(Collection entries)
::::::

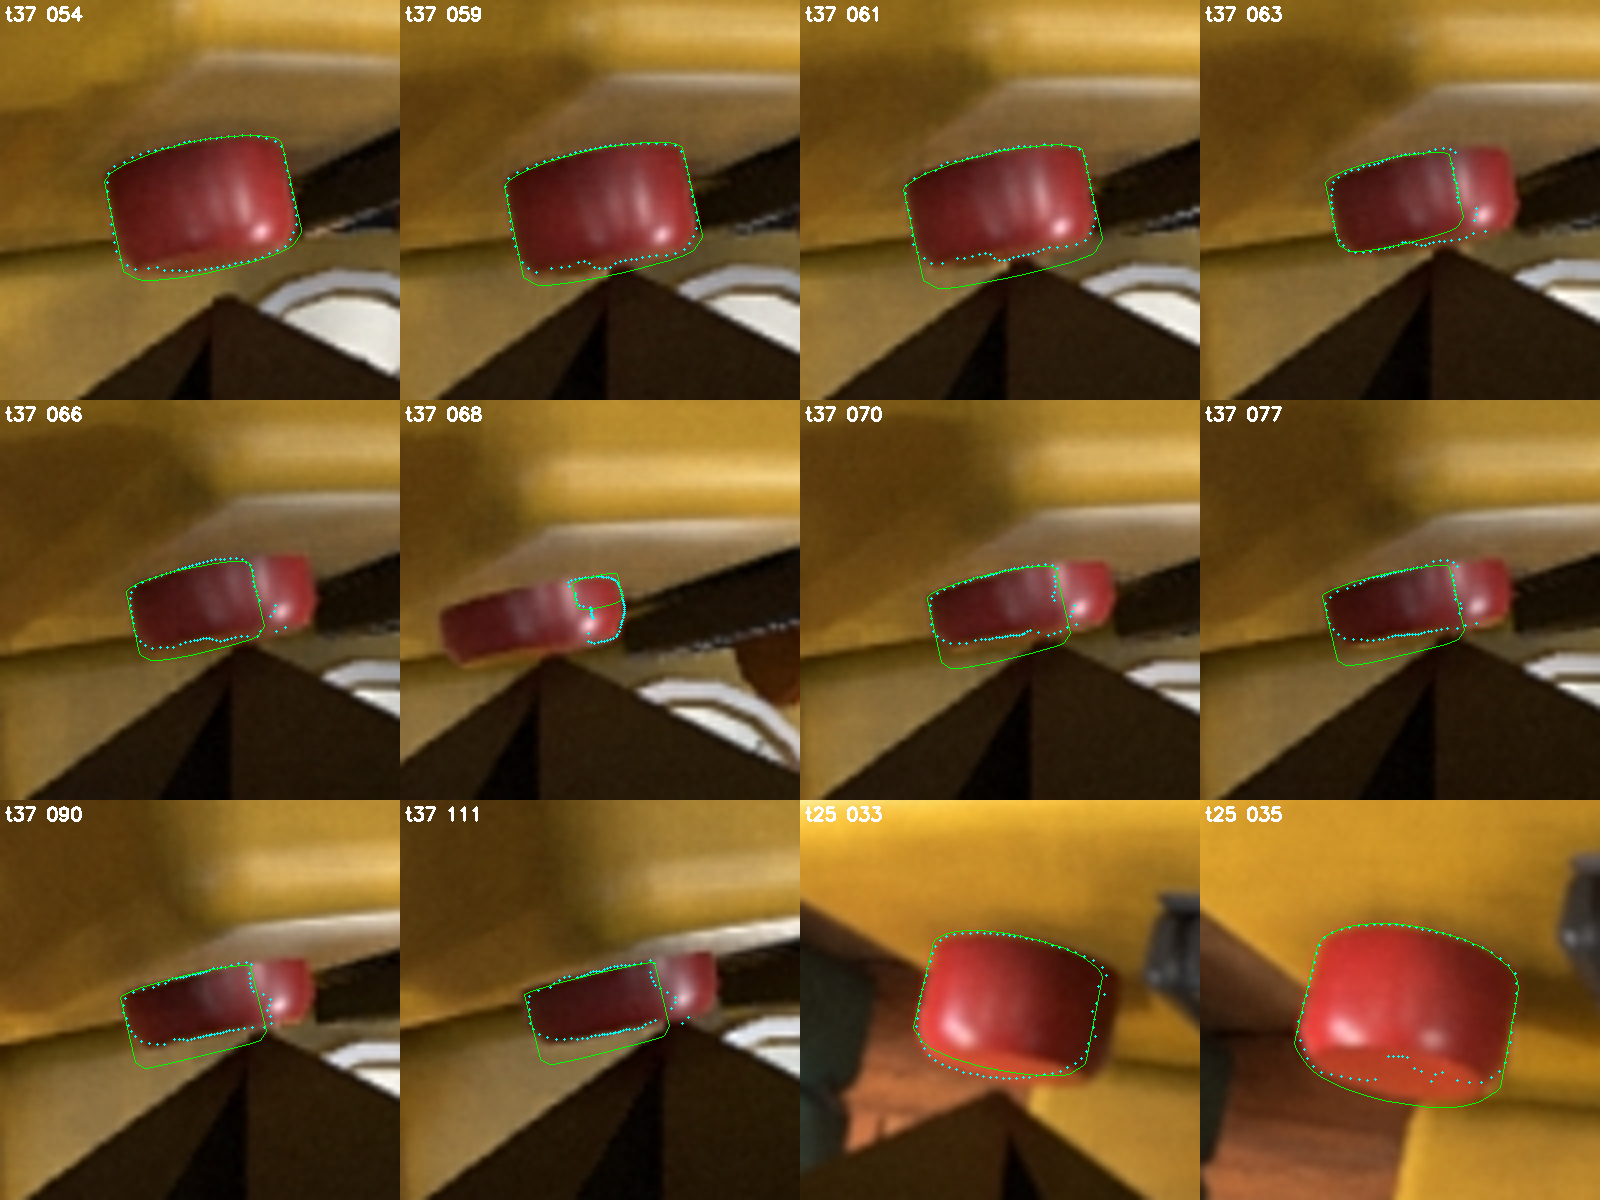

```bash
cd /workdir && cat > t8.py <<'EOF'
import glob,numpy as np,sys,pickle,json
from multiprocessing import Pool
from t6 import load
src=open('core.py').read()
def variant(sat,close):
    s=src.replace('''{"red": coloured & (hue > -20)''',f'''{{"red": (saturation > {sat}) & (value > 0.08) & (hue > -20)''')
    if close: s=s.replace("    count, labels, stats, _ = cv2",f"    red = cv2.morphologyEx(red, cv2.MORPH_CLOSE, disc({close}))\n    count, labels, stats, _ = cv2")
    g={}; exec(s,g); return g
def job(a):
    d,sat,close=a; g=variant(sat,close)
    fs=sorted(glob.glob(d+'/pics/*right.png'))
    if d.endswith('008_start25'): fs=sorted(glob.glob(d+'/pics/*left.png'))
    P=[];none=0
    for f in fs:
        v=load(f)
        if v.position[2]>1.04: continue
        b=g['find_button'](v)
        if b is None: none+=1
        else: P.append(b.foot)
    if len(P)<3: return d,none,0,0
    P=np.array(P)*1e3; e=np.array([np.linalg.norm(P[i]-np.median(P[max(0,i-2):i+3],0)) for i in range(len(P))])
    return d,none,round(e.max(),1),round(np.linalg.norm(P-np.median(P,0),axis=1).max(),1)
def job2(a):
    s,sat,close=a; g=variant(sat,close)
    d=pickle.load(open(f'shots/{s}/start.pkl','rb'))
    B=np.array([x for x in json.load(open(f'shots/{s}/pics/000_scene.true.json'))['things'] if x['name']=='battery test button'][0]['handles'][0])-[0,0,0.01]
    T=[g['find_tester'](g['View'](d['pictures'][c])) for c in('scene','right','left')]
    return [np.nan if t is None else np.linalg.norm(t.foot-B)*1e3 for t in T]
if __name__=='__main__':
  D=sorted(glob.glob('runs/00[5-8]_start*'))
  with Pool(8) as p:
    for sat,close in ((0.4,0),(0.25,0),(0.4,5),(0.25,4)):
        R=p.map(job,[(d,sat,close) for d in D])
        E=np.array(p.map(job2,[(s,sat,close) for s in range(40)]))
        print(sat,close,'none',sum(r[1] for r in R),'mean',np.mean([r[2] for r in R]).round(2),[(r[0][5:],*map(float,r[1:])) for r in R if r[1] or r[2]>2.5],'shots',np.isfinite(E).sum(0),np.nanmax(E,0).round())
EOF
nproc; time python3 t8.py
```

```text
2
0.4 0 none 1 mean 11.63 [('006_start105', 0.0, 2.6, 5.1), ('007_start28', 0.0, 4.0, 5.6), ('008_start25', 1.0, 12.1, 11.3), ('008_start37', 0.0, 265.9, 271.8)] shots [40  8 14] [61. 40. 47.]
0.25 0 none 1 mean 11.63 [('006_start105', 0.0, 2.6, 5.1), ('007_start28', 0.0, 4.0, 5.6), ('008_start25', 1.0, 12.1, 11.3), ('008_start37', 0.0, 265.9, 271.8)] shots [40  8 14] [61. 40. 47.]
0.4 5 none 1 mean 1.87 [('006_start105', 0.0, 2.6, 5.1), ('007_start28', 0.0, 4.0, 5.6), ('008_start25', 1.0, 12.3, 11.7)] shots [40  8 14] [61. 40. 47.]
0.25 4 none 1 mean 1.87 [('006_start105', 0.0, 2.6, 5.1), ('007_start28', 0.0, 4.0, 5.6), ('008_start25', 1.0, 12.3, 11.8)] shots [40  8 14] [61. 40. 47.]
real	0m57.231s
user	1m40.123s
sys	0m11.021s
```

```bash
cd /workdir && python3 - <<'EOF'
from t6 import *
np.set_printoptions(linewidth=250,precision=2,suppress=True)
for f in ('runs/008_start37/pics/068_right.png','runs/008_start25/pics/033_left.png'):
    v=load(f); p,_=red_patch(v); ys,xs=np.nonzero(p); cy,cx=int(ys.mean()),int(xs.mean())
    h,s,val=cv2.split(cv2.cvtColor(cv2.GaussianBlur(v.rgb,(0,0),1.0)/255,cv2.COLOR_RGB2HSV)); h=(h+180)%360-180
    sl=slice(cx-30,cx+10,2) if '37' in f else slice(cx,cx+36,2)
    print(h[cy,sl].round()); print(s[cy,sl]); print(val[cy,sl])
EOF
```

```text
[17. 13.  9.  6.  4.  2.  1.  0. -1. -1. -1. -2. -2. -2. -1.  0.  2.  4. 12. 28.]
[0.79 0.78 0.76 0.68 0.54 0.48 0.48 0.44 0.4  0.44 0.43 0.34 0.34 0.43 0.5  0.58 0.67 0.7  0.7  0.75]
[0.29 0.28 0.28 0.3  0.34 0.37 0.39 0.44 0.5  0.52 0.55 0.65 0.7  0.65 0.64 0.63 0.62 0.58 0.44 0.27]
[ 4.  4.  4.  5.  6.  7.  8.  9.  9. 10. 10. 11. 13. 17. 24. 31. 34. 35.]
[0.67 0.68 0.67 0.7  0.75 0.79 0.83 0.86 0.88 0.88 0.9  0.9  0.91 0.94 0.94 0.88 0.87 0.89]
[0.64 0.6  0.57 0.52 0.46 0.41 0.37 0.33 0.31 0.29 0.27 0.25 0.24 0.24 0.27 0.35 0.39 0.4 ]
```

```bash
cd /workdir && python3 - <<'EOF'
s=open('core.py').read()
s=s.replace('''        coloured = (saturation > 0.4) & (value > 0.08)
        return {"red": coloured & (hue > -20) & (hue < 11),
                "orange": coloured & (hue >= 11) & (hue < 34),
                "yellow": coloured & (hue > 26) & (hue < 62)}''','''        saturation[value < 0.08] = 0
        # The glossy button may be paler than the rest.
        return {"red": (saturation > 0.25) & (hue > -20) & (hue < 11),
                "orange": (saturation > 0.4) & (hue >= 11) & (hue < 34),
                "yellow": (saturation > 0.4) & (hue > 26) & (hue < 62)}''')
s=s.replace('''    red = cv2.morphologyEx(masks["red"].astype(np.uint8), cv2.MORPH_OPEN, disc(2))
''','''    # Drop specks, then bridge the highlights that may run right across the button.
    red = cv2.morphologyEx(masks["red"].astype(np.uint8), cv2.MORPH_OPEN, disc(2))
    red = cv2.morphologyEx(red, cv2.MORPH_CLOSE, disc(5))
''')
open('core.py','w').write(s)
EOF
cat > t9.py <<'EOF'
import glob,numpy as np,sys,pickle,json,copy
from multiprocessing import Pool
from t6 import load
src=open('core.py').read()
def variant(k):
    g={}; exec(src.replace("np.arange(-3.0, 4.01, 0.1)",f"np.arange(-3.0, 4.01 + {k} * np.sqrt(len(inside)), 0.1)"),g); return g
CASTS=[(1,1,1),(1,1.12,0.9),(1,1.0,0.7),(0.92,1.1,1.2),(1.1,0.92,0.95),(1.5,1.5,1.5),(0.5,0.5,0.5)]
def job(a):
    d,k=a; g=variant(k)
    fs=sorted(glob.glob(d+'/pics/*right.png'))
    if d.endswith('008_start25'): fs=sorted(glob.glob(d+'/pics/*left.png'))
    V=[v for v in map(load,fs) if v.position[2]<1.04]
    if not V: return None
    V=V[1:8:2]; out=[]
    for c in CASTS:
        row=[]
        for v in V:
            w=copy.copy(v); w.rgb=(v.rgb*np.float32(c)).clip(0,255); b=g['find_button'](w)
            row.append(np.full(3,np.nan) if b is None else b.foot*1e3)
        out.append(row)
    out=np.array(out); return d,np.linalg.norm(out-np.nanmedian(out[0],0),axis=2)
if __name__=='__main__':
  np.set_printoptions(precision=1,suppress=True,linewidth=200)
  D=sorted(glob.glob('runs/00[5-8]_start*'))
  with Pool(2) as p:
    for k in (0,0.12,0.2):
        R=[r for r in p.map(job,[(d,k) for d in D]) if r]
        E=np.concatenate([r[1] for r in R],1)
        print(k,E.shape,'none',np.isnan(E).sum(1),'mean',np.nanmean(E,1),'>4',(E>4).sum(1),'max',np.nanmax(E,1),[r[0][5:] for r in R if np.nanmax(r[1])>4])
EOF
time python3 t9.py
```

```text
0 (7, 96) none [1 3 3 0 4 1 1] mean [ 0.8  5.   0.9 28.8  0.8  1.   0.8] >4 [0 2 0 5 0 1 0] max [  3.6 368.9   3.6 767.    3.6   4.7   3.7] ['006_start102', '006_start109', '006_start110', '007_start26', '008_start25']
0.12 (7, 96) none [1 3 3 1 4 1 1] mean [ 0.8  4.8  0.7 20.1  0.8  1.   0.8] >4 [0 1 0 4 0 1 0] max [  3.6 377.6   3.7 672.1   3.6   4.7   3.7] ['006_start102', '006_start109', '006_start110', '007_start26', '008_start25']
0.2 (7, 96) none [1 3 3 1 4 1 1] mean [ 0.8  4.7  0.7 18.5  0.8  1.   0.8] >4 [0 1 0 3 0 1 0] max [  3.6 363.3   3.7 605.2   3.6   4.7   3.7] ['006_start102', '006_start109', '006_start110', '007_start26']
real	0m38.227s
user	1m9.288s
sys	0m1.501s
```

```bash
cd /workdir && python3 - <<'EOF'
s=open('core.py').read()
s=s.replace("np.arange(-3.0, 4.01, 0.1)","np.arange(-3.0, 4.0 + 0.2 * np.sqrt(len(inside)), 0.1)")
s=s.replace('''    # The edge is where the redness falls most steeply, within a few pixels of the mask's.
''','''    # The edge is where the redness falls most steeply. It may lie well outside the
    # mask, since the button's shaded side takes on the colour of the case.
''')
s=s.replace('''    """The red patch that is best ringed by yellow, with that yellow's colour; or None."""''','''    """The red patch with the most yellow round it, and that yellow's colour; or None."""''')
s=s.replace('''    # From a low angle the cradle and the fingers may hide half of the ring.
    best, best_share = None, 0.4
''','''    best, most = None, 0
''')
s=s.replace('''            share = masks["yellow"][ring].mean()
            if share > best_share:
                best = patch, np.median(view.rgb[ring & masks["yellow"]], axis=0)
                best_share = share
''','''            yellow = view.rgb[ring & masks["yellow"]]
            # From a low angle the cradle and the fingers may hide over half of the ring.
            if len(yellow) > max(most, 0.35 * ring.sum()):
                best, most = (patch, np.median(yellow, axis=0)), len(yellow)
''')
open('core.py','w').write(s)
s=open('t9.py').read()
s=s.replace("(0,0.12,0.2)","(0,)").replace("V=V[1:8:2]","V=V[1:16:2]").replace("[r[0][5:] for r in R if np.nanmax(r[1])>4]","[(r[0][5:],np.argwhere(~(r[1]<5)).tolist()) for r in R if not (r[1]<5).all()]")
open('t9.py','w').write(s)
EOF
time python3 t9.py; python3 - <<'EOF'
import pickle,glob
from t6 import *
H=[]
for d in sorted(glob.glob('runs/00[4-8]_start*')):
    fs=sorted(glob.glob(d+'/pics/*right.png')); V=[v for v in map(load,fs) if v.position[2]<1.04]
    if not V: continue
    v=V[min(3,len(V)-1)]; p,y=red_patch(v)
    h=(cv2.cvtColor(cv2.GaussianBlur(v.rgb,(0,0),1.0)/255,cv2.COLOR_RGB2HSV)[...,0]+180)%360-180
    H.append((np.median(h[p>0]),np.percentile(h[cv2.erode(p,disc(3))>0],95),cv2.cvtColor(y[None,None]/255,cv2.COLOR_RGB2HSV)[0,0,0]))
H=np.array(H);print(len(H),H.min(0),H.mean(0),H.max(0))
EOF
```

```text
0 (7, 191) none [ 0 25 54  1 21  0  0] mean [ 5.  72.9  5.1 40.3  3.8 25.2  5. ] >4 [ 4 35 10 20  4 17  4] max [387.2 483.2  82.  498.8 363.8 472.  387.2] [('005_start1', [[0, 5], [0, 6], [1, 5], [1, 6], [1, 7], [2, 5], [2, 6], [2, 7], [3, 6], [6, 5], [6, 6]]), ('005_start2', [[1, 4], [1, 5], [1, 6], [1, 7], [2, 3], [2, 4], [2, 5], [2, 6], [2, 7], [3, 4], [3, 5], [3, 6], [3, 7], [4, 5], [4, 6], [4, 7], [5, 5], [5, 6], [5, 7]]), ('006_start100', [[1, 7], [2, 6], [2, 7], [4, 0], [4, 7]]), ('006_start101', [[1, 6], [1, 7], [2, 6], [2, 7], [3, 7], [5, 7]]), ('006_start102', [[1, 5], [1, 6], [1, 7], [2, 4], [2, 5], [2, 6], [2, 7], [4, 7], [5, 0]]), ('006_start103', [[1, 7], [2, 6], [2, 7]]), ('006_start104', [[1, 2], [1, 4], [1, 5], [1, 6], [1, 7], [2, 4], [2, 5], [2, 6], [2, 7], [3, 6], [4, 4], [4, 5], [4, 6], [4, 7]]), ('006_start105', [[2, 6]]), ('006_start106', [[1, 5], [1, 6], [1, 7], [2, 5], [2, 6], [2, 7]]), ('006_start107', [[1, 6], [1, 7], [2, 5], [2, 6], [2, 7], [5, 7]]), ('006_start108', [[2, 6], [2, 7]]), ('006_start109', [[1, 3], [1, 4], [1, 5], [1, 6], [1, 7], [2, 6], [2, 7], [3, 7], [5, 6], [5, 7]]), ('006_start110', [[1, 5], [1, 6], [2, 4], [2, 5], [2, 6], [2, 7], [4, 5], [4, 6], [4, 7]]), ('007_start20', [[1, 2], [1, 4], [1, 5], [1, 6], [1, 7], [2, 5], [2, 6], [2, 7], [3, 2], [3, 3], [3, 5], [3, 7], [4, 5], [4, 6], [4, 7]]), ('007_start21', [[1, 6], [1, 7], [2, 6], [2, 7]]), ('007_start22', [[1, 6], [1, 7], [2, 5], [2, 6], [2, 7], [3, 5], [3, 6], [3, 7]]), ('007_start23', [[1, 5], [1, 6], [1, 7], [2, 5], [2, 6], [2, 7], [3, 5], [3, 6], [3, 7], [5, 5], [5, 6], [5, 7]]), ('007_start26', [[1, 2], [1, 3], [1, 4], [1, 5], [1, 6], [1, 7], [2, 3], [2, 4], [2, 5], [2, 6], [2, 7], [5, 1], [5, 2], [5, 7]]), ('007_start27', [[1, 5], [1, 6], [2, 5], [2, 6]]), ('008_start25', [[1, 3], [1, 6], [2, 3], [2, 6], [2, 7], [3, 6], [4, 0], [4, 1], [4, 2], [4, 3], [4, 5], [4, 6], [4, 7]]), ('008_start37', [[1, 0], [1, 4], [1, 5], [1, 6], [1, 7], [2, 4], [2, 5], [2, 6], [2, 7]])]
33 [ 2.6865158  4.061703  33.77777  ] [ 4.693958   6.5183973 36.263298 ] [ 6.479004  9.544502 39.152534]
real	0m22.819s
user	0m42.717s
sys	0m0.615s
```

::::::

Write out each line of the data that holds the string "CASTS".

CASTS=[(1,1,1),(1,1.12,0.9),(1,1.0,0.7),(0.92,1.1,1.2),(1.1,0.92,0.95),(1.5,1.5,1.5),(0.5,0.5,0.5)]
    for c in CASTS:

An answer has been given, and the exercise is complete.